Ces placards, imitant à la perfection de désuètes publicités, vantent autant de desseins qui n’ont jamais vu le jour, on s’en doute : une féerie des eaux usées, un festival international du film de bestialité, un projet de bordel pour nécrophiles, des tripes « prétendument » humaines, un roman pour la jeunesse (Les Pitoyables aventures de Vaginette et Vaginet), une revue intitulée Anus mon ami… Elles sont toutes reproduites dans Une indécence française, élégant ouvrage toilé plein de photos indescriptibles, que Son Excellence Otto lui-même n’hésite pas à qualifier de bible de Nova Sodomia, dictature virtuelle qu’il dirige d’une main.
Doit-on présenter Son Excellence Otto ? Il suffit de taper son nom sur un moteur de recherche pour que son inquiétante présence s’affiche : un air sévère, un lorgnon, une fine moustache, de courts cheveux gominés et impeccablement lissés en arrière, il apparaît sanglé dans son uniforme noir, une cravache à la main. Pourtant, comme ses réclames dégoûtantes, Son Excellence Otto n’existe que dans l’imagination de son créateur qui préfère rester dans l’ombre. Né officiellement en 1896, de parents qu’il n’a pas reconnus, il ne fait pas son âge. C’est un personnage sui generis. Une caricature. Un héros de fiction. Comme Tintin ou le président du CSA. « Le grand drame de ma vie c’est de n’avoir pas réussi à influer le cours de l’histoire et que l’histoire n’ait pas retenu mon nom. » N’importe qui pourrait dire ça. Mais tout le monde n’est pas n’importe qui. C’est un ectoplasme empanaché s’efforçant de maintenir un semblant d’ordre dans sa tenue alors que sa vie est un fiasco. On pense aux bourgeois. Son rêve : envahir le Vatican et Monaco et raser le Luxembourg où il bâtirait un grand parc à la place. Qui n’y souscrirait pas ? Son Excellence Otto est un tyran dérisoire. Un potentat sans pouvoir. Appelons ça un oxymore.
Son Excellence Otto n’est pas obnubilé par l’échec, c’est l’échec qui le harcèle constamment.
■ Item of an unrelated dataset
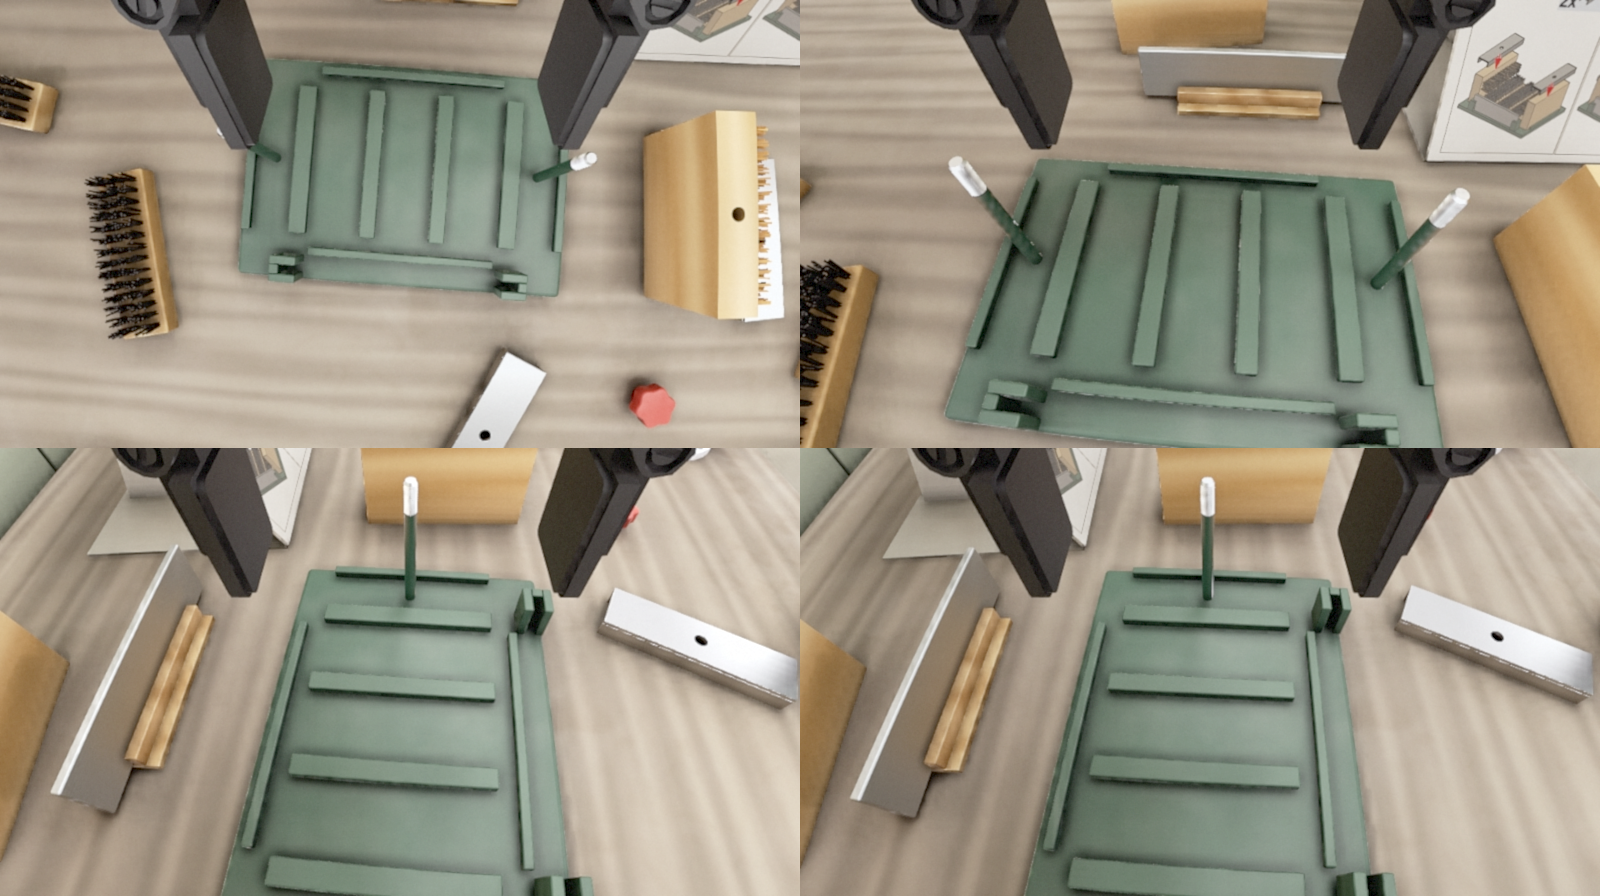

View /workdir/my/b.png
Les siens sont assez persistants dans le temps. Il prend ça avec philosophie. « Il y a, m’a-t-il confié un jour, lors d’un entretien exceptionnel, quelque chose de très très beau dans le combat perdu d’avance. Le combat pour la cause perdue. On sait qu’on va dans le mur. Je vais délibérément vers l’échec. C’est une charge seul, le sabre au clair en sachant que je vais mourir. C’est beaucoup d’honneur et aussi beaucoup de stupidité ».
D’autres se sont fait une certaine idée de la France. La hauteur de vue de Son Excellence Otto lui interdit de tomber si bas. D’ailleurs, il est au-dessus des partis. En toute simplicité il se fait seulement une certaine idée de la tyrannie. Tout droit sorti d’un tableau de Grosz, cet empanaché grotesque, ce fanfaron que seules ses bottes tiennent droit, dirigeant une armée ridicule de  sado-masochistes cagoulés de latex, est une vue stylisée de l’esprit, le produit d’influences conjuguées – en gros de Buster Keaton à Sade, de Sergueï Eisenstein à Caligula, d’Alphonse Boudard à Todd Browning. Les petits malins (sans doute des gauchistes) noteront certains penchants douteux (pour Leni Riefenstahl, Ernst Jünger, Céline ou le baron Ungern), mais feront mine d’ignorer que Son Excellence Otto paye sa dette à Otto Dix, Anton Brückner, Winston Churchill ou George Orwell.
En un mot comme en cent, les gens de gauche détestent Son Excellence Otto car il ressemble à un nazi. Et les gens de droite aussi car il n’en est pas un. Et qu’on ne nous parle pas d’anarchisme de droite. Restons sérieux. Son Excellence Otto est un excentrique, un prince élégant et libertaire qui ne fourre que des fondements ce qui lui assure aucune reproduction. Il ne cherche pas de descendance, seulement jouir en paix d’un plaisir interdit.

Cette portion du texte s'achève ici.